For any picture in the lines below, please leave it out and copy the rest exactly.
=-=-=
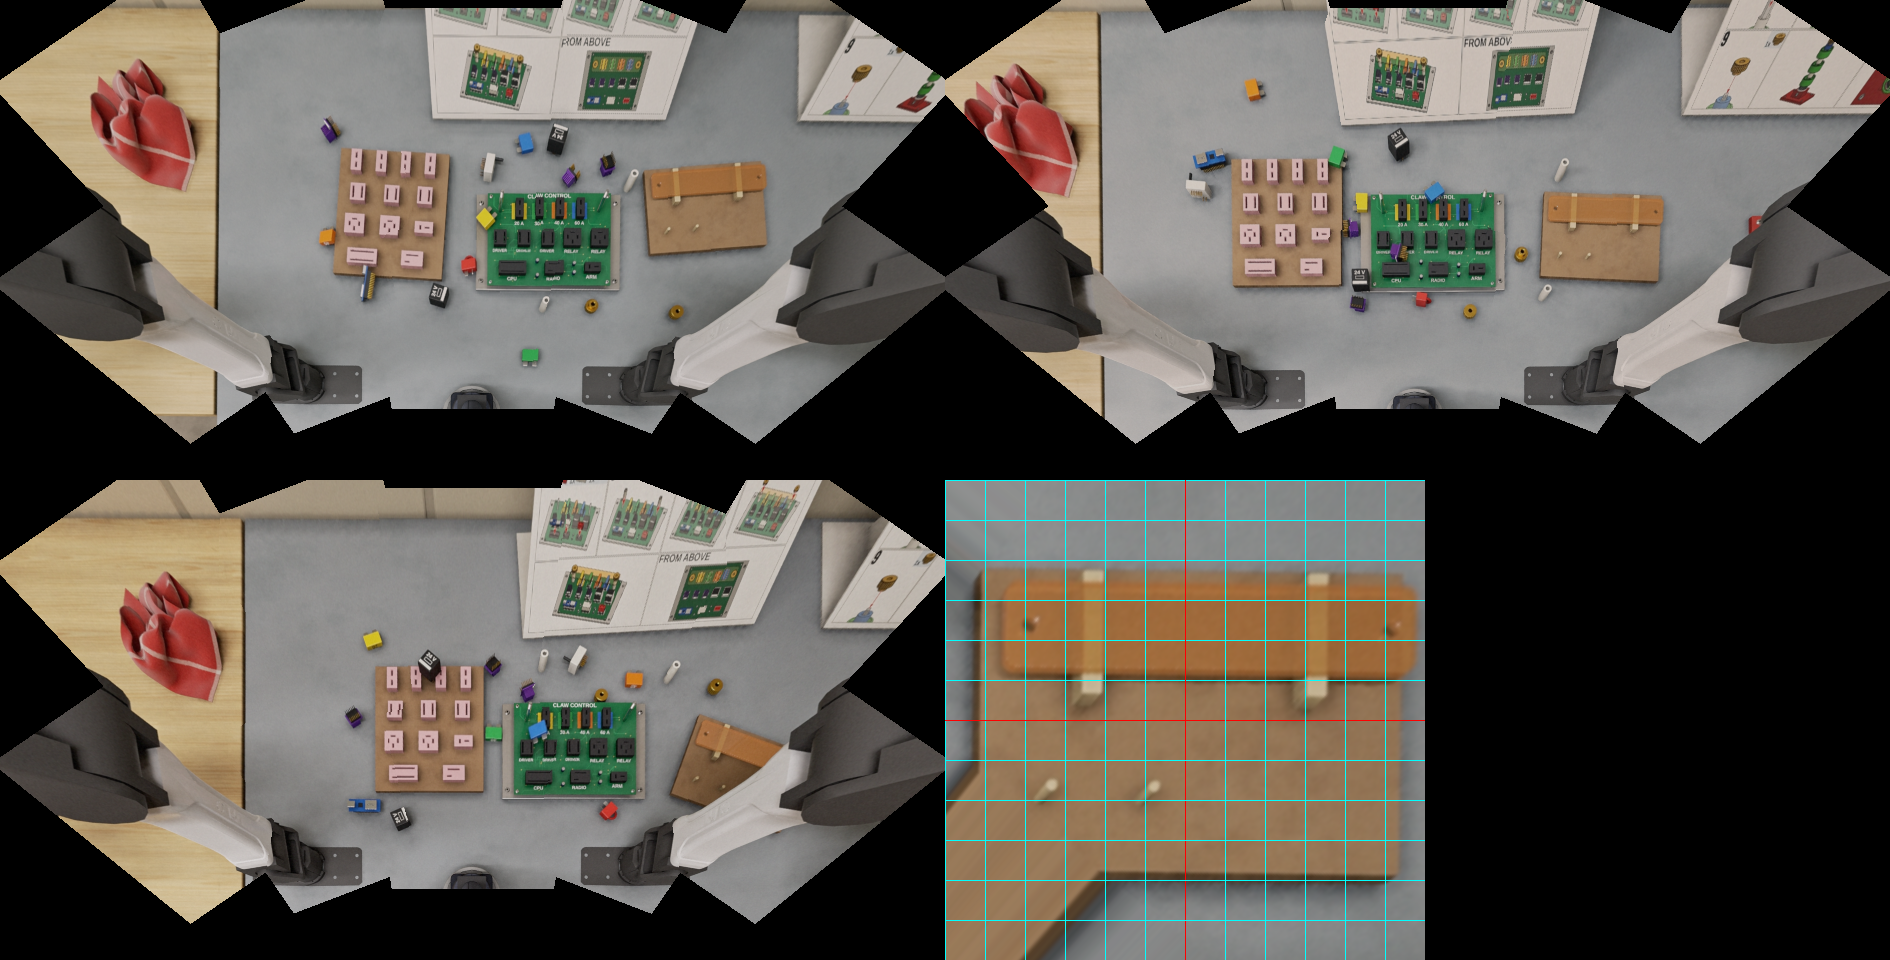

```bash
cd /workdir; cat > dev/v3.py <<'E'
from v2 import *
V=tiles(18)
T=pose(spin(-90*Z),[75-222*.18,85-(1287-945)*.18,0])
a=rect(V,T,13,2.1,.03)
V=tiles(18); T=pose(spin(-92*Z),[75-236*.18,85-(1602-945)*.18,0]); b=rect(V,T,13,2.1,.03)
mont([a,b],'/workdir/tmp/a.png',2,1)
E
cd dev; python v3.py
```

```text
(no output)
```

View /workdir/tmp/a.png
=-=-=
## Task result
```bash
cd /workdir; cat > dev/v3.py <<'E'
from v2 import *
V=tiles(18)
T=pose(spin(-90*Z),[75-222*.18,85-(1287-945)*.18,0])
a=rect(V,T,13,2.1,.03)
V=tiles(18); T=pose(spin(-92*Z),[75-236*.18,85-(1602-945)*.18,0]); b=rect(V,T,13,2.1,.03)
mont([a,b],'/workdir/tmp/a.png',2,1)
E
cd dev; python v3.py
```

```text
(no output)
```

View /workdir/tmp/a.png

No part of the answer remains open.